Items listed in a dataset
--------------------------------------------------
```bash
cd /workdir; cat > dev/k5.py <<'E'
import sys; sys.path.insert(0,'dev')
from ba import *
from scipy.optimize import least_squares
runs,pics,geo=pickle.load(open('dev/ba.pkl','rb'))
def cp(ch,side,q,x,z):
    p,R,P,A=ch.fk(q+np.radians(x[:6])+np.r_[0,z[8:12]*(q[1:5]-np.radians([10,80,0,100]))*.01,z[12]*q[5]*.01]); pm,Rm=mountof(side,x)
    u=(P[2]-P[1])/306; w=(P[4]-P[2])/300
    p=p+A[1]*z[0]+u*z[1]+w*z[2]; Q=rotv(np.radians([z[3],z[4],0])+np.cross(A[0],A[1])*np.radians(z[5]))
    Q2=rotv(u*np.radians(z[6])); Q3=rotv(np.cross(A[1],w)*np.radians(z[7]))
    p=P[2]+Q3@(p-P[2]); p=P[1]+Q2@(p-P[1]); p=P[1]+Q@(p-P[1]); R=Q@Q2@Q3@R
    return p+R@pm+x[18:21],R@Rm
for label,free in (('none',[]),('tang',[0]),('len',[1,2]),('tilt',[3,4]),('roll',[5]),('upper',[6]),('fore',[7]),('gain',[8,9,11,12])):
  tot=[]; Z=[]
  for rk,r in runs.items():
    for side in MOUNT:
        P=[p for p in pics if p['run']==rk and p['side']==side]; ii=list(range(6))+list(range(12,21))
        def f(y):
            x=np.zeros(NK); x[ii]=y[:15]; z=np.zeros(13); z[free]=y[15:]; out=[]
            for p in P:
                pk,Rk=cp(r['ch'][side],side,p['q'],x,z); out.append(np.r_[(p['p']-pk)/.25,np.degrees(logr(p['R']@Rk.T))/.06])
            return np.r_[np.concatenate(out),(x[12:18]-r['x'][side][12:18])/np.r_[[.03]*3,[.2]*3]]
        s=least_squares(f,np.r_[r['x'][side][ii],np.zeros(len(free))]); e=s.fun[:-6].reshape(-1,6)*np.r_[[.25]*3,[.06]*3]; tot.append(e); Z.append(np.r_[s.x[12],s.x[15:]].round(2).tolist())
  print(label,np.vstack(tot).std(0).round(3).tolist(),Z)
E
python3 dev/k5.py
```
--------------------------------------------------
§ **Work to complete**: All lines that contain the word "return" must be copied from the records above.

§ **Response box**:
    return p+R@pm+x[18:21],R@Rm
            return np.r_[np.concatenate(out),(x[12:18]-r['x'][side][12:18])/np.r_[[.03]*3,[.2]*3]]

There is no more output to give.